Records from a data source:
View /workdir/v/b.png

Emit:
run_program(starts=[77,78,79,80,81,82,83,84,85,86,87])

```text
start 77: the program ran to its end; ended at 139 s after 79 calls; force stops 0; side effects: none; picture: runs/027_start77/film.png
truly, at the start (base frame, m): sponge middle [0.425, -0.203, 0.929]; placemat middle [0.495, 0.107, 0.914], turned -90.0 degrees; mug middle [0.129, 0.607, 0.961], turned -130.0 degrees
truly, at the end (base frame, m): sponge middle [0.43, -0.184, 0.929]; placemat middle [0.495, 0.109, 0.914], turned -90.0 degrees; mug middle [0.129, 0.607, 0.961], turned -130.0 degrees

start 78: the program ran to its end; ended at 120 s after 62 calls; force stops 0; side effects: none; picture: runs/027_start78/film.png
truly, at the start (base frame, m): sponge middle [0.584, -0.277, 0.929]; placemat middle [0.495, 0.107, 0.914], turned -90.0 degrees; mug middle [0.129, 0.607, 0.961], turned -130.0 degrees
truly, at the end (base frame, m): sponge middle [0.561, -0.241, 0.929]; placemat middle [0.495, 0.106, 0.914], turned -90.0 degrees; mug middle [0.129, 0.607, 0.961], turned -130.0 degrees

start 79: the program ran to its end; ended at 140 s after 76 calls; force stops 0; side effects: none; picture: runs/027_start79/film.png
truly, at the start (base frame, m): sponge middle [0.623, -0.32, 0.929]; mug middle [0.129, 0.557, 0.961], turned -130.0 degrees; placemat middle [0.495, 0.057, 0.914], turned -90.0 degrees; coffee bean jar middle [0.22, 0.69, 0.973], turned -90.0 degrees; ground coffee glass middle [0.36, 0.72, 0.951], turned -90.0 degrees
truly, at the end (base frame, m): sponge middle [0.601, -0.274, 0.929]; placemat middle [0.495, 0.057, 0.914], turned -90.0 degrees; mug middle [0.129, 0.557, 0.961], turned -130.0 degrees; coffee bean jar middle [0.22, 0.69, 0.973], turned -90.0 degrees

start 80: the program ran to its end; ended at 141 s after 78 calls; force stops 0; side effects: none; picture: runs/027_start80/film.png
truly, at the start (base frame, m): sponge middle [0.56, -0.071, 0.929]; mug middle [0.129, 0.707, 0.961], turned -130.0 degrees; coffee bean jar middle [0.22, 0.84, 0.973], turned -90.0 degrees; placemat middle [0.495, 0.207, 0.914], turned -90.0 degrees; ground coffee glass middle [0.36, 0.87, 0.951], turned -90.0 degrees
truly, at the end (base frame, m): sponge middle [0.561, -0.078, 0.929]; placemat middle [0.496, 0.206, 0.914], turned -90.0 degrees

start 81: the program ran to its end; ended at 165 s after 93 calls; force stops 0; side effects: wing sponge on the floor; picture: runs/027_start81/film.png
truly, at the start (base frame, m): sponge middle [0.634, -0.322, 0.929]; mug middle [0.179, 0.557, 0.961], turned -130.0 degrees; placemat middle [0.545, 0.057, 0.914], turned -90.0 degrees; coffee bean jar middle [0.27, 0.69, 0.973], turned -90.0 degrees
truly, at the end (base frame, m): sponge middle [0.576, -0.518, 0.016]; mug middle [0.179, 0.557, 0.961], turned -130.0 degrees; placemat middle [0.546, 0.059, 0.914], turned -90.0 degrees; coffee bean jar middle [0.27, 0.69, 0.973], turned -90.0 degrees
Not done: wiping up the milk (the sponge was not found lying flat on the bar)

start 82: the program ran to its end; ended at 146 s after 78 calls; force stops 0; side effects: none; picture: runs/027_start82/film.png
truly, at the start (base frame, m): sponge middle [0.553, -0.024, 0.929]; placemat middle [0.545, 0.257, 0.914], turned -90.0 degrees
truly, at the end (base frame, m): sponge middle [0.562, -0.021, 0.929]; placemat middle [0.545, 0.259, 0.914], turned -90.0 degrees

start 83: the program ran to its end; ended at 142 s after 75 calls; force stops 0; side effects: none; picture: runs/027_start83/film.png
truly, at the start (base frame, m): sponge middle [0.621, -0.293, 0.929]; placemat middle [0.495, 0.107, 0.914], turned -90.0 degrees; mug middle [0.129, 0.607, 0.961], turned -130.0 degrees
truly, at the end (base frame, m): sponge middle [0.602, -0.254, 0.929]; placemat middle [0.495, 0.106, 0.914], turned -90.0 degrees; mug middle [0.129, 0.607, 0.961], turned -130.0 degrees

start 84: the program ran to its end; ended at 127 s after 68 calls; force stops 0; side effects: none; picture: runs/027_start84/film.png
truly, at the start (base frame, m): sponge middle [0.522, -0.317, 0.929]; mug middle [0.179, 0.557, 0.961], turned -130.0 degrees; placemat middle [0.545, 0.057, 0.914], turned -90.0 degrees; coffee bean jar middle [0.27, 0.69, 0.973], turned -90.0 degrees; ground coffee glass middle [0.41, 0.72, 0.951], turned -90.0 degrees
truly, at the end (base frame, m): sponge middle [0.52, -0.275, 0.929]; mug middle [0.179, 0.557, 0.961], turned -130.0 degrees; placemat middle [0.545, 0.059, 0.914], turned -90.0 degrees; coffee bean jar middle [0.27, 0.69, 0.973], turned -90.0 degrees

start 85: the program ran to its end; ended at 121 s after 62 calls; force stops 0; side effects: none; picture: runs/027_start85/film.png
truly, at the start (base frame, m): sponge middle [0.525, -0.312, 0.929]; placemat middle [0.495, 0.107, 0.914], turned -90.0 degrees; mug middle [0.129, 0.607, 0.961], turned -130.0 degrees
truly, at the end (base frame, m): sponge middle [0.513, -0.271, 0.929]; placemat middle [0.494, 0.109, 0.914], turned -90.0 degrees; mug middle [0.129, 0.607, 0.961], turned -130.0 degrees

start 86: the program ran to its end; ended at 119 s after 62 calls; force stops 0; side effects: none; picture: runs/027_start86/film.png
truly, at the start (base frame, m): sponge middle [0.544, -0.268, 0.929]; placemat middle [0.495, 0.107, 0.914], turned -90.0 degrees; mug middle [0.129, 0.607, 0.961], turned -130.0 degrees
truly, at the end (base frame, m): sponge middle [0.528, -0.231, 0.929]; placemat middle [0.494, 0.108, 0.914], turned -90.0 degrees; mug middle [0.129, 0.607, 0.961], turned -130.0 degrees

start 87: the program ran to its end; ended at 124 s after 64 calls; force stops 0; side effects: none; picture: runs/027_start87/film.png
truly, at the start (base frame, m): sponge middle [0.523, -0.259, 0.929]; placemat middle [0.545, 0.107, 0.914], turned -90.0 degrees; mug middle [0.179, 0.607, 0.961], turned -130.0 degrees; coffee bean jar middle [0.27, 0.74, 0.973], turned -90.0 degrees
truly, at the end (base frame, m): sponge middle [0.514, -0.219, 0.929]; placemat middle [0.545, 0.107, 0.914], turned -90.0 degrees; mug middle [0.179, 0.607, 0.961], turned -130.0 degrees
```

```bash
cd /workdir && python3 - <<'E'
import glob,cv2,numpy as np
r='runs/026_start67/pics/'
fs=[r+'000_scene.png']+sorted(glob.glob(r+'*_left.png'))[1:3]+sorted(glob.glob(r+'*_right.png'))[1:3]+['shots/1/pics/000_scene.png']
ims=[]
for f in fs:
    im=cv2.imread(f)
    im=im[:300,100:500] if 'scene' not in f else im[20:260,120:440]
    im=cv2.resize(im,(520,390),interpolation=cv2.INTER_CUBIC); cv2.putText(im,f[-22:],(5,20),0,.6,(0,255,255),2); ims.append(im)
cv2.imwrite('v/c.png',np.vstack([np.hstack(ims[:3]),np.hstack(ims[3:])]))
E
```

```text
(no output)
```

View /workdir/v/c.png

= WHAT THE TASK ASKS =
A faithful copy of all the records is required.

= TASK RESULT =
View /workdir/v/b.png

Emit:
run_program(starts=[77,78,79,80,81,82,83,84,85,86,87])

```text
start 77: the program ran to its end; ended at 139 s after 79 calls; force stops 0; side effects: none; picture: runs/027_start77/film.png
truly, at the start (base frame, m): sponge middle [0.425, -0.203, 0.929]; placemat middle [0.495, 0.107, 0.914], turned -90.0 degrees; mug middle [0.129, 0.607, 0.961], turned -130.0 degrees
truly, at the end (base frame, m): sponge middle [0.43, -0.184, 0.929]; placemat middle [0.495, 0.109, 0.914], turned -90.0 degrees; mug middle [0.129, 0.607, 0.961], turned -130.0 degrees

start 78: the program ran to its end; ended at 120 s after 62 calls; force stops 0; side effects: none; picture: runs/027_start78/film.png
truly, at the start (base frame, m): sponge middle [0.584, -0.277, 0.929]; placemat middle [0.495, 0.107, 0.914], turned -90.0 degrees; mug middle [0.129, 0.607, 0.961], turned -130.0 degrees
truly, at the end (base frame, m): sponge middle [0.561, -0.241, 0.929]; placemat middle [0.495, 0.106, 0.914], turned -90.0 degrees; mug middle [0.129, 0.607, 0.961], turned -130.0 degrees

start 79: the program ran to its end; ended at 140 s after 76 calls; force stops 0; side effects: none; picture: runs/027_start79/film.png
truly, at the start (base frame, m): sponge middle [0.623, -0.32, 0.929]; mug middle [0.129, 0.557, 0.961], turned -130.0 degrees; placemat middle [0.495, 0.057, 0.914], turned -90.0 degrees; coffee bean jar middle [0.22, 0.69, 0.973], turned -90.0 degrees; ground coffee glass middle [0.36, 0.72, 0.951], turned -90.0 degrees
truly, at the end (base frame, m): sponge middle [0.601, -0.274, 0.929]; placemat middle [0.495, 0.057, 0.914], turned -90.0 degrees; mug middle [0.129, 0.557, 0.961], turned -130.0 degrees; coffee bean jar middle [0.22, 0.69, 0.973], turned -90.0 degrees

start 80: the program ran to its end; ended at 141 s after 78 calls; force stops 0; side effects: none; picture: runs/027_start80/film.png
truly, at the start (base frame, m): sponge middle [0.56, -0.071, 0.929]; mug middle [0.129, 0.707, 0.961], turned -130.0 degrees; coffee bean jar middle [0.22, 0.84, 0.973], turned -90.0 degrees; placemat middle [0.495, 0.207, 0.914], turned -90.0 degrees; ground coffee glass middle [0.36, 0.87, 0.951], turned -90.0 degrees
truly, at the end (base frame, m): sponge middle [0.561, -0.078, 0.929]; placemat middle [0.496, 0.206, 0.914], turned -90.0 degrees

start 81: the program ran to its end; ended at 165 s after 93 calls; force stops 0; side effects: wing sponge on the floor; picture: runs/027_start81/film.png
truly, at the start (base frame, m): sponge middle [0.634, -0.322, 0.929]; mug middle [0.179, 0.557, 0.961], turned -130.0 degrees; placemat middle [0.545, 0.057, 0.914], turned -90.0 degrees; coffee bean jar middle [0.27, 0.69, 0.973], turned -90.0 degrees
truly, at the end (base frame, m): sponge middle [0.576, -0.518, 0.016]; mug middle [0.179, 0.557, 0.961], turned -130.0 degrees; placemat middle [0.546, 0.059, 0.914], turned -90.0 degrees; coffee bean jar middle [0.27, 0.69, 0.973], turned -90.0 degrees
Not done: wiping up the milk (the sponge was not found lying flat on the bar)

start 82: the program ran to its end; ended at 146 s after 78 calls; force stops 0; side effects: none; picture: runs/027_start82/film.png
truly, at the start (base frame, m): sponge middle [0.553, -0.024, 0.929]; placemat middle [0.545, 0.257, 0.914], turned -90.0 degrees
truly, at the end (base frame, m): sponge middle [0.562, -0.021, 0.929]; placemat middle [0.545, 0.259, 0.914], turned -90.0 degrees

start 83: the program ran to its end; ended at 142 s after 75 calls; force stops 0; side effects: none; picture: runs/027_start83/film.png
truly, at the start (base frame, m): sponge middle [0.621, -0.293, 0.929]; placemat middle [0.495, 0.107, 0.914], turned -90.0 degrees; mug middle [0.129, 0.607, 0.961], turned -130.0 degrees
truly, at the end (base frame, m): sponge middle [0.602, -0.254, 0.929]; placemat middle [0.495, 0.106, 0.914], turned -90.0 degrees; mug middle [0.129, 0.607, 0.961], turned -130.0 degrees

start 84: the program ran to its end; ended at 127 s after 68 calls; force stops 0; side effects: none; picture: runs/027_start84/film.png
truly, at the start (base frame, m): sponge middle [0.522, -0.317, 0.929]; mug middle [0.179, 0.557, 0.961], turned -130.0 degrees; placemat middle [0.545, 0.057, 0.914], turned -90.0 degrees; coffee bean jar middle [0.27, 0.69, 0.973], turned -90.0 degrees; ground coffee glass middle [0.41, 0.72, 0.951], turned -90.0 degrees
truly, at the end (base frame, m): sponge middle [0.52, -0.275, 0.929]; mug middle [0.179, 0.557, 0.961], turned -130.0 degrees; placemat middle [0.545, 0.059, 0.914], turned -90.0 degrees; coffee bean jar middle [0.27, 0.69, 0.973], turned -90.0 degrees

start 85: the program ran to its end; ended at 121 s after 62 calls; force stops 0; side effects: none; picture: runs/027_start85/film.png
truly, at the start (base frame, m): sponge middle [0.525, -0.312, 0.929]; placemat middle [0.495, 0.107, 0.914], turned -90.0 degrees; mug middle [0.129, 0.607, 0.961], turned -130.0 degrees
truly, at the end (base frame, m): sponge middle [0.513, -0.271, 0.929]; placemat middle [0.494, 0.109, 0.914], turned -90.0 degrees; mug middle [0.129, 0.607, 0.961], turned -130.0 degrees

start 86: the program ran to its end; ended at 119 s after 62 calls; force stops 0; side effects: none; picture: runs/027_start86/film.png
truly, at the start (base frame, m): sponge middle [0.544, -0.268, 0.929]; placemat middle [0.495, 0.107, 0.914], turned -90.0 degrees; mug middle [0.129, 0.607, 0.961], turned -130.0 degrees
truly, at the end (base frame, m): sponge middle [0.528, -0.231, 0.929]; placemat middle [0.494, 0.108, 0.914], turned -90.0 degrees; mug middle [0.129, 0.607, 0.961], turned -130.0 degrees

start 87: the program ran to its end; ended at 124 s after 64 calls; force stops 0; side effects: none; picture: runs/027_start87/film.png
truly, at the start (base frame, m): sponge middle [0.523, -0.259, 0.929]; placemat middle [0.545, 0.107, 0.914], turned -90.0 degrees; mug middle [0.179, 0.607, 0.961], turned -130.0 degrees; coffee bean jar middle [0.27, 0.74, 0.973], turned -90.0 degrees
truly, at the end (base frame, m): sponge middle [0.514, -0.219, 0.929]; placemat middle [0.545, 0.107, 0.914], turned -90.0 degrees; mug middle [0.179, 0.607, 0.961], turned -130.0 degrees
```

```bash
cd /workdir && python3 - <<'E'
import glob,cv2,numpy as np
r='runs/026_start67/pics/'
fs=[r+'000_scene.png']+sorted(glob.glob(r+'*_left.png'))[1:3]+sorted(glob.glob(r+'*_right.png'))[1:3]+['shots/1/pics/000_scene.png']
ims=[]
for f in fs:
    im=cv2.imread(f)
    im=im[:300,100:500] if 'scene' not in f else im[20:260,120:440]
    im=cv2.resize(im,(520,390),interpolation=cv2.INTER_CUBIC); cv2.putText(im,f[-22:],(5,20),0,.6,(0,255,255),2); ims.append(im)
cv2.imwrite('v/c.png',np.vstack([np.hstack(ims[:3]),np.hstack(ims[3:])]))
E
```

```text
(no output)
```

View /workdir/v/c.png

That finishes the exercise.